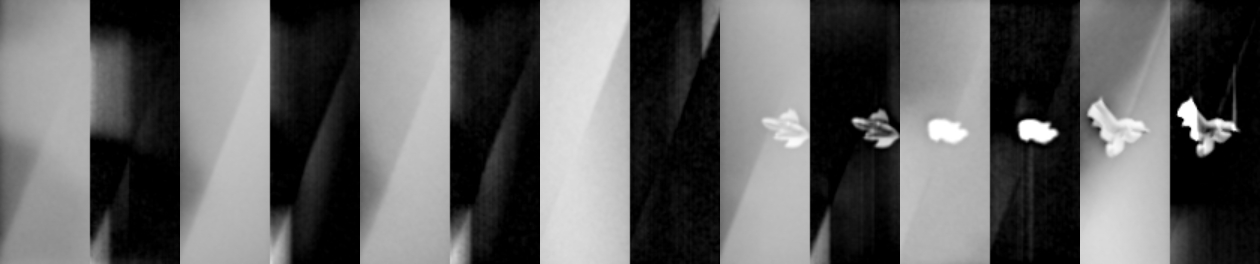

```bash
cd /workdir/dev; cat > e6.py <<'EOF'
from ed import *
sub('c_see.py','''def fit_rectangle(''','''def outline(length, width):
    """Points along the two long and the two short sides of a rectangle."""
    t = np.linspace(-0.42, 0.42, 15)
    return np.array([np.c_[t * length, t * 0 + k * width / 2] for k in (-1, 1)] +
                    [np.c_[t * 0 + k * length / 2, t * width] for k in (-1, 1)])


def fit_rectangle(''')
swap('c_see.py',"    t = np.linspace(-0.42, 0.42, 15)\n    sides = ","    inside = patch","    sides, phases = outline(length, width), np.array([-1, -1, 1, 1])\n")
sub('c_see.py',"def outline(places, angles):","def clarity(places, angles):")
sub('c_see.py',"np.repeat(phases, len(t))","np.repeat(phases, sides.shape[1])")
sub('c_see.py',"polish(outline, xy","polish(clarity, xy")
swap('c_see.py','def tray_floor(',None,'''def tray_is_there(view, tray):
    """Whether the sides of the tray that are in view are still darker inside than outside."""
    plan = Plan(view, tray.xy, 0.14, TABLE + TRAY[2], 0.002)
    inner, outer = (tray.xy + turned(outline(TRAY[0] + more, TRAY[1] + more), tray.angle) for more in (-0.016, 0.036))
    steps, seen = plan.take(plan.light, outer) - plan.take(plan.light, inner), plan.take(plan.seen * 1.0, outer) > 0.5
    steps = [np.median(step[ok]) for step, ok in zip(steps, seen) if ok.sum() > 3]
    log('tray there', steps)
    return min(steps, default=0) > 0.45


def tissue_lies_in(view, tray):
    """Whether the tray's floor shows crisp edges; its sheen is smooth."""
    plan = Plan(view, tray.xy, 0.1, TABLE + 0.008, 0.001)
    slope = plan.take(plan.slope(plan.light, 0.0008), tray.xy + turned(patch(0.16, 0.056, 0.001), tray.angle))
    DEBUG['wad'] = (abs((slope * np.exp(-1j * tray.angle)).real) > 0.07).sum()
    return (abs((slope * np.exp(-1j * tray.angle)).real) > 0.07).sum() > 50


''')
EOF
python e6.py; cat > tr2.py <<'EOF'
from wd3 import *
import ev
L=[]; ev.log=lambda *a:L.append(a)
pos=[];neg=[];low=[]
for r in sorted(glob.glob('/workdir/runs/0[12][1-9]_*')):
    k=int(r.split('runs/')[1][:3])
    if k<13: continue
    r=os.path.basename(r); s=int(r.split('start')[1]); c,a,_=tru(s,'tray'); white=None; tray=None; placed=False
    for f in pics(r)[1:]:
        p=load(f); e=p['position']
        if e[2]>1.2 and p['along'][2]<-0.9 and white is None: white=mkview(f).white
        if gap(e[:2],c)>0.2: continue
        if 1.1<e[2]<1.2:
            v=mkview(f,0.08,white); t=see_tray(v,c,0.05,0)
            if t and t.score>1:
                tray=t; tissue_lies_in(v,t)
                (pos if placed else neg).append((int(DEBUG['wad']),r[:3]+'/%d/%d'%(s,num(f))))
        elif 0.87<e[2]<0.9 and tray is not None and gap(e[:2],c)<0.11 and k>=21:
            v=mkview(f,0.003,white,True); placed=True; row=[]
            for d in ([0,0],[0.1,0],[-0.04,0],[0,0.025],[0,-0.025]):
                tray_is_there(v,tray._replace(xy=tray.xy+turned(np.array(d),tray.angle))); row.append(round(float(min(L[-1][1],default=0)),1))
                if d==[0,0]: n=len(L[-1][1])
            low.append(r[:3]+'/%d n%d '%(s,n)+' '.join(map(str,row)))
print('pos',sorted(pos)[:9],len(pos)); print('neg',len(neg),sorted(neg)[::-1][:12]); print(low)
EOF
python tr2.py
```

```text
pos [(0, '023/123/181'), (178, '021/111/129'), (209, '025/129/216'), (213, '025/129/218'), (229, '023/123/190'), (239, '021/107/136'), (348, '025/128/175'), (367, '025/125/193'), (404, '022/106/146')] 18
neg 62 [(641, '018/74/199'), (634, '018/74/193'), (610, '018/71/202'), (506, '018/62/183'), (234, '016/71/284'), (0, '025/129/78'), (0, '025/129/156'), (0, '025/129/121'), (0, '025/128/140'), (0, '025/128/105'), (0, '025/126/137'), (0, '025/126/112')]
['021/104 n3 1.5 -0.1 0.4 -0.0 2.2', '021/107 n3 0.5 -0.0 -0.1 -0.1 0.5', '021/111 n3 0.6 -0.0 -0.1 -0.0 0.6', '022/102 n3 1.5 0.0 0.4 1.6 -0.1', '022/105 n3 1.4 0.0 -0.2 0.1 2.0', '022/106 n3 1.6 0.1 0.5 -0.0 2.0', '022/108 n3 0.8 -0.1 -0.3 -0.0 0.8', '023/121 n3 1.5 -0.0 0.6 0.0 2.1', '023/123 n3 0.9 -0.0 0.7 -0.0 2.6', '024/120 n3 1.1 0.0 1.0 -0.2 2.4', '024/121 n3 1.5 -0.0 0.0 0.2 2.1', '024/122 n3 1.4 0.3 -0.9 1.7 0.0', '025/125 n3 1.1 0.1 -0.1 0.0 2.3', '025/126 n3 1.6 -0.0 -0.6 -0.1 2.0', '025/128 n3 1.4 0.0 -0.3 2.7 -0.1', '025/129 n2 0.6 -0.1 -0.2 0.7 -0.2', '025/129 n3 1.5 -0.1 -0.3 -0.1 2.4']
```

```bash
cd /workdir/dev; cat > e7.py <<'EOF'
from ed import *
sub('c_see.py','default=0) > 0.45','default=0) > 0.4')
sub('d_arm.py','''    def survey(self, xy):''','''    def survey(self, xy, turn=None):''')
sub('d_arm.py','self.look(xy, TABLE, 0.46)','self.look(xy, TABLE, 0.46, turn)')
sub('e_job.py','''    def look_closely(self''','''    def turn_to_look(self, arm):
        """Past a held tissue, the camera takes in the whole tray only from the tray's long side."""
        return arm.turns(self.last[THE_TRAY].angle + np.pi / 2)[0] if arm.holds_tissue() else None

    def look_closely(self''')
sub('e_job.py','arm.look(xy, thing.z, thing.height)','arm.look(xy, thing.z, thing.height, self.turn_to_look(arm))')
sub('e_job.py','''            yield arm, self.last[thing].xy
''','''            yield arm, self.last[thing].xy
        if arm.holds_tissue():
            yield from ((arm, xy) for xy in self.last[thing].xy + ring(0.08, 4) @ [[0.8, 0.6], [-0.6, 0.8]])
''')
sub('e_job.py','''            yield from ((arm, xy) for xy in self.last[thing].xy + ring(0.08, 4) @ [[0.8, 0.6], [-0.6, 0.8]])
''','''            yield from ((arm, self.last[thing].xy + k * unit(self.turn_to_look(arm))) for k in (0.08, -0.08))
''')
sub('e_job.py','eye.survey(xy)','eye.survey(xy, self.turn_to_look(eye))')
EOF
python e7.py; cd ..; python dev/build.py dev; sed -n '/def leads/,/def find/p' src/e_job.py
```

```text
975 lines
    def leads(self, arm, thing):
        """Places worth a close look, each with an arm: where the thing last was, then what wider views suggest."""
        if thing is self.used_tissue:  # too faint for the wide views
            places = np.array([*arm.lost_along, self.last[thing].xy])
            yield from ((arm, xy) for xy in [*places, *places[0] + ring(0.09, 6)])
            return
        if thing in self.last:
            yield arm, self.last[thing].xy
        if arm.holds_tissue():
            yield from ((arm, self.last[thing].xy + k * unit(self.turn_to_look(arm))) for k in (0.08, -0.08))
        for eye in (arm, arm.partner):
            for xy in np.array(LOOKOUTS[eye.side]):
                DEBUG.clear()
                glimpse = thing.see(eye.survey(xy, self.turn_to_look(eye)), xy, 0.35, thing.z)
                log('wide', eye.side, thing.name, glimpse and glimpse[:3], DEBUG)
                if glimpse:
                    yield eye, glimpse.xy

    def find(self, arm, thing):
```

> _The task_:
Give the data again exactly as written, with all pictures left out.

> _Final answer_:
```bash
cd /workdir/dev; cat > e6.py <<'EOF'
from ed import *
sub('c_see.py','''def fit_rectangle(''','''def outline(length, width):
    """Points along the two long and the two short sides of a rectangle."""
    t = np.linspace(-0.42, 0.42, 15)
    return np.array([np.c_[t * length, t * 0 + k * width / 2] for k in (-1, 1)] +
                    [np.c_[t * 0 + k * length / 2, t * width] for k in (-1, 1)])


def fit_rectangle(''')
swap('c_see.py',"    t = np.linspace(-0.42, 0.42, 15)\n    sides = ","    inside = patch","    sides, phases = outline(length, width), np.array([-1, -1, 1, 1])\n")
sub('c_see.py',"def outline(places, angles):","def clarity(places, angles):")
sub('c_see.py',"np.repeat(phases, len(t))","np.repeat(phases, sides.shape[1])")
sub('c_see.py',"polish(outline, xy","polish(clarity, xy")
swap('c_see.py','def tray_floor(',None,'''def tray_is_there(view, tray):
    """Whether the sides of the tray that are in view are still darker inside than outside."""
    plan = Plan(view, tray.xy, 0.14, TABLE + TRAY[2], 0.002)
    inner, outer = (tray.xy + turned(outline(TRAY[0] + more, TRAY[1] + more), tray.angle) for more in (-0.016, 0.036))
    steps, seen = plan.take(plan.light, outer) - plan.take(plan.light, inner), plan.take(plan.seen * 1.0, outer) > 0.5
    steps = [np.median(step[ok]) for step, ok in zip(steps, seen) if ok.sum() > 3]
    log('tray there', steps)
    return min(steps, default=0) > 0.45


def tissue_lies_in(view, tray):
    """Whether the tray's floor shows crisp edges; its sheen is smooth."""
    plan = Plan(view, tray.xy, 0.1, TABLE + 0.008, 0.001)
    slope = plan.take(plan.slope(plan.light, 0.0008), tray.xy + turned(patch(0.16, 0.056, 0.001), tray.angle))
    DEBUG['wad'] = (abs((slope * np.exp(-1j * tray.angle)).real) > 0.07).sum()
    return (abs((slope * np.exp(-1j * tray.angle)).real) > 0.07).sum() > 50


''')
EOF
python e6.py; cat > tr2.py <<'EOF'
from wd3 import *
import ev
L=[]; ev.log=lambda *a:L.append(a)
pos=[];neg=[];low=[]
for r in sorted(glob.glob('/workdir/runs/0[12][1-9]_*')):
    k=int(r.split('runs/')[1][:3])
    if k<13: continue
    r=os.path.basename(r); s=int(r.split('start')[1]); c,a,_=tru(s,'tray'); white=None; tray=None; placed=False
    for f in pics(r)[1:]:
        p=load(f); e=p['position']
        if e[2]>1.2 and p['along'][2]<-0.9 and white is None: white=mkview(f).white
        if gap(e[:2],c)>0.2: continue
        if 1.1<e[2]<1.2:
            v=mkview(f,0.08,white); t=see_tray(v,c,0.05,0)
            if t and t.score>1:
                tray=t; tissue_lies_in(v,t)
                (pos if placed else neg).append((int(DEBUG['wad']),r[:3]+'/%d/%d'%(s,num(f))))
        elif 0.87<e[2]<0.9 and tray is not None and gap(e[:2],c)<0.11 and k>=21:
            v=mkview(f,0.003,white,True); placed=True; row=[]
            for d in ([0,0],[0.1,0],[-0.04,0],[0,0.025],[0,-0.025]):
                tray_is_there(v,tray._replace(xy=tray.xy+turned(np.array(d),tray.angle))); row.append(round(float(min(L[-1][1],default=0)),1))
                if d==[0,0]: n=len(L[-1][1])
            low.append(r[:3]+'/%d n%d '%(s,n)+' '.join(map(str,row)))
print('pos',sorted(pos)[:9],len(pos)); print('neg',len(neg),sorted(neg)[::-1][:12]); print(low)
EOF
python tr2.py
```

```text
pos [(0, '023/123/181'), (178, '021/111/129'), (209, '025/129/216'), (213, '025/129/218'), (229, '023/123/190'), (239, '021/107/136'), (348, '025/128/175'), (367, '025/125/193'), (404, '022/106/146')] 18
neg 62 [(641, '018/74/199'), (634, '018/74/193'), (610, '018/71/202'), (506, '018/62/183'), (234, '016/71/284'), (0, '025/129/78'), (0, '025/129/156'), (0, '025/129/121'), (0, '025/128/140'), (0, '025/128/105'), (0, '025/126/137'), (0, '025/126/112')]
['021/104 n3 1.5 -0.1 0.4 -0.0 2.2', '021/107 n3 0.5 -0.0 -0.1 -0.1 0.5', '021/111 n3 0.6 -0.0 -0.1 -0.0 0.6', '022/102 n3 1.5 0.0 0.4 1.6 -0.1', '022/105 n3 1.4 0.0 -0.2 0.1 2.0', '022/106 n3 1.6 0.1 0.5 -0.0 2.0', '022/108 n3 0.8 -0.1 -0.3 -0.0 0.8', '023/121 n3 1.5 -0.0 0.6 0.0 2.1', '023/123 n3 0.9 -0.0 0.7 -0.0 2.6', '024/120 n3 1.1 0.0 1.0 -0.2 2.4', '024/121 n3 1.5 -0.0 0.0 0.2 2.1', '024/122 n3 1.4 0.3 -0.9 1.7 0.0', '025/125 n3 1.1 0.1 -0.1 0.0 2.3', '025/126 n3 1.6 -0.0 -0.6 -0.1 2.0', '025/128 n3 1.4 0.0 -0.3 2.7 -0.1', '025/129 n2 0.6 -0.1 -0.2 0.7 -0.2', '025/129 n3 1.5 -0.1 -0.3 -0.1 2.4']
```

```bash
cd /workdir/dev; cat > e7.py <<'EOF'
from ed import *
sub('c_see.py','default=0) > 0.45','default=0) > 0.4')
sub('d_arm.py','''    def survey(self, xy):''','''    def survey(self, xy, turn=None):''')
sub('d_arm.py','self.look(xy, TABLE, 0.46)','self.look(xy, TABLE, 0.46, turn)')
sub('e_job.py','''    def look_closely(self''','''    def turn_to_look(self, arm):
        """Past a held tissue, the camera takes in the whole tray only from the tray's long side."""
        return arm.turns(self.last[THE_TRAY].angle + np.pi / 2)[0] if arm.holds_tissue() else None

    def look_closely(self''')
sub('e_job.py','arm.look(xy, thing.z, thing.height)','arm.look(xy, thing.z, thing.height, self.turn_to_look(arm))')
sub('e_job.py','''            yield arm, self.last[thing].xy
''','''            yield arm, self.last[thing].xy
        if arm.holds_tissue():
            yield from ((arm, xy) for xy in self.last[thing].xy + ring(0.08, 4) @ [[0.8, 0.6], [-0.6, 0.8]])
''')
sub('e_job.py','''            yield from ((arm, xy) for xy in self.last[thing].xy + ring(0.08, 4) @ [[0.8, 0.6], [-0.6, 0.8]])
''','''            yield from ((arm, self.last[thing].xy + k * unit(self.turn_to_look(arm))) for k in (0.08, -0.08))
''')
sub('e_job.py','eye.survey(xy)','eye.survey(xy, self.turn_to_look(eye))')
EOF
python e7.py; cd ..; python dev/build.py dev; sed -n '/def leads/,/def find/p' src/e_job.py
```

```text
975 lines
    def leads(self, arm, thing):
        """Places worth a close look, each with an arm: where the thing last was, then what wider views suggest."""
        if thing is self.used_tissue:  # too faint for the wide views
            places = np.array([*arm.lost_along, self.last[thing].xy])
            yield from ((arm, xy) for xy in [*places, *places[0] + ring(0.09, 6)])
            return
        if thing in self.last:
            yield arm, self.last[thing].xy
        if arm.holds_tissue():
            yield from ((arm, self.last[thing].xy + k * unit(self.turn_to_look(arm))) for k in (0.08, -0.08))
        for eye in (arm, arm.partner):
            for xy in np.array(LOOKOUTS[eye.side]):
                DEBUG.clear()
                glimpse = thing.see(eye.survey(xy, self.turn_to_look(eye)), xy, 0.35, thing.z)
                log('wide', eye.side, thing.name, glimpse and glimpse[:3], DEBUG)
                if glimpse:
                    yield eye, glimpse.xy

    def find(self, arm, thing):
```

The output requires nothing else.